Boxing is governed by weight – it is simple and it is known. It is the responsibility of the boxer to make sure they make weight. In this situation, I want it to be known that there is nobody to blame but me.

I tried so hard – I worked so hard. But unfortunately, it wasn’t quite enough. I am devastated and heart broken to realise that I wont be a part of the Australian team to compete on the Gold Coast next year. It also hurts to know I won’t be able to try and defend my Commonwealth Games title.

If I’m being honest, I’m not sure if it will stop hurting between now and the Games. I have vowed not to let it define me or get the better of me. If you let a little setback define your future, you are living a life less than you are worth and less than you are capable of achieving.

Watts in the sauna.

My plans now are to continue working on my weaknesses in and out of the ring until they become my strengths, and to keep focussing on the positives in life because there are so many of them.

I am LOVING boxing again!

I am not finished in the ring – fighting for Australia and representing this amazing country. I may have to wait a little longer than originally planned, but I’m willing to fight for my fairytale.

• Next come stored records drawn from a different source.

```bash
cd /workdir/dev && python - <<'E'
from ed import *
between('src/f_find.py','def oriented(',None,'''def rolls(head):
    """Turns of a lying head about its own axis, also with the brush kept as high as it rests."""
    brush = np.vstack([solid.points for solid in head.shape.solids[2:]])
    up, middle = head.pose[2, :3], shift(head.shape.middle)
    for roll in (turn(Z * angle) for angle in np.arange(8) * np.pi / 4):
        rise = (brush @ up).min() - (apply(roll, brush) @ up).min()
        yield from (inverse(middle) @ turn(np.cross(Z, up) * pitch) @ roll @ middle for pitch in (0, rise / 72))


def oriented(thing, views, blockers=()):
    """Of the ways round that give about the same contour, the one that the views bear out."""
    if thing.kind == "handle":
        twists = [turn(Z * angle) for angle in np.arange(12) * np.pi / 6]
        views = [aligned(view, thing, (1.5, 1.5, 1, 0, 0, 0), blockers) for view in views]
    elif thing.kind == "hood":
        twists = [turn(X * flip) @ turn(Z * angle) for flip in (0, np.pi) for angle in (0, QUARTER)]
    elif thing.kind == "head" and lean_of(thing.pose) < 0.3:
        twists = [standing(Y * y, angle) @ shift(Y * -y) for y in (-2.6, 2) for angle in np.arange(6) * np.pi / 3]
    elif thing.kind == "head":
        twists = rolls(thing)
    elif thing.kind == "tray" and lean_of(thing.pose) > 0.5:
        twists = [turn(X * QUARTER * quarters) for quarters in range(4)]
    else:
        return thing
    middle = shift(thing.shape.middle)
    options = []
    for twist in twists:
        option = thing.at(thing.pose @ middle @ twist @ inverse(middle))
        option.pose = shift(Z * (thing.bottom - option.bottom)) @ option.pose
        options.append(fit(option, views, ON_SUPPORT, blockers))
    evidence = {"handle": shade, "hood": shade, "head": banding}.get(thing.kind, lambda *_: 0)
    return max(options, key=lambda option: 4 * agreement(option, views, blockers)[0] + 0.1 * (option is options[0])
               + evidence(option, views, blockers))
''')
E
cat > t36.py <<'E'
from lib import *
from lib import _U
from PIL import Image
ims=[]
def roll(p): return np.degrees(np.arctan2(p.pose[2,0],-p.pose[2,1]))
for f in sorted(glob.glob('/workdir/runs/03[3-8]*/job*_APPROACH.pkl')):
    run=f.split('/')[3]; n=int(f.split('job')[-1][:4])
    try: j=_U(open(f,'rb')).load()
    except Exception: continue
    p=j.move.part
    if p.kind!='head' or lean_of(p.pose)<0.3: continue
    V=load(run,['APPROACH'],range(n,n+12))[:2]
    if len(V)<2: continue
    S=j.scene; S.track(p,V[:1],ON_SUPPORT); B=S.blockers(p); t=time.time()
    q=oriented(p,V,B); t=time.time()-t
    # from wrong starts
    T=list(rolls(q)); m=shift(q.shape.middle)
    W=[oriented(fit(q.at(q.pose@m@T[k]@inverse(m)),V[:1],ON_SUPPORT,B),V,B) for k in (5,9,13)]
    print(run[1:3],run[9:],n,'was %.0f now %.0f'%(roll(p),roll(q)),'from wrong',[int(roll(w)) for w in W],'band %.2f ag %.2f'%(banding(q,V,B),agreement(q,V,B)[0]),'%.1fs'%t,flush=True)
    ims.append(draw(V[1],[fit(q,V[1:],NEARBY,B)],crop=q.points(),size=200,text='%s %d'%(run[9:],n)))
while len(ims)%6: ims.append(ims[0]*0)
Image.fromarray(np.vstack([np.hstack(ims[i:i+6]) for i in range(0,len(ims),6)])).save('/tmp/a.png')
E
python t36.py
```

In the meantime I intend on helping our boxing team to prepare for the Games and tough competition ahead. I have offered my services in whatever capacity Boxing Australia may need them. I also hope to be able to help and support any of the athletes in Team AUS who will be preparing for some fierce competition.

Another thing that has crossed my mind is commentating. I would love the opportunity to join the Channel 7 team – if they would have me that is.

Outside of the ring, I’ll keep plodding along with my PLT (practical legal training) and working in the law courts back in Port Macquarie. It’s so rewarding and a lot of fun to finally put 10 years of study into practice.

As an athlete, the length of our career is always unknown and it’s exciting to know I can concentrate on my ‘plan B’ and what I intend on doing post my boxing career. I am also guest speaking and running resilience workshops for companies, corporates or teams. It’s something that allows me to pass on the lessons I’ve learnt and introduce others to the amazing sport that has given me so much.

One thing is for sure – both in and out of the ring. I will always continue to FIGHT FOR MY FAIRYTALE. And hopefully encourage others to fight for theirs!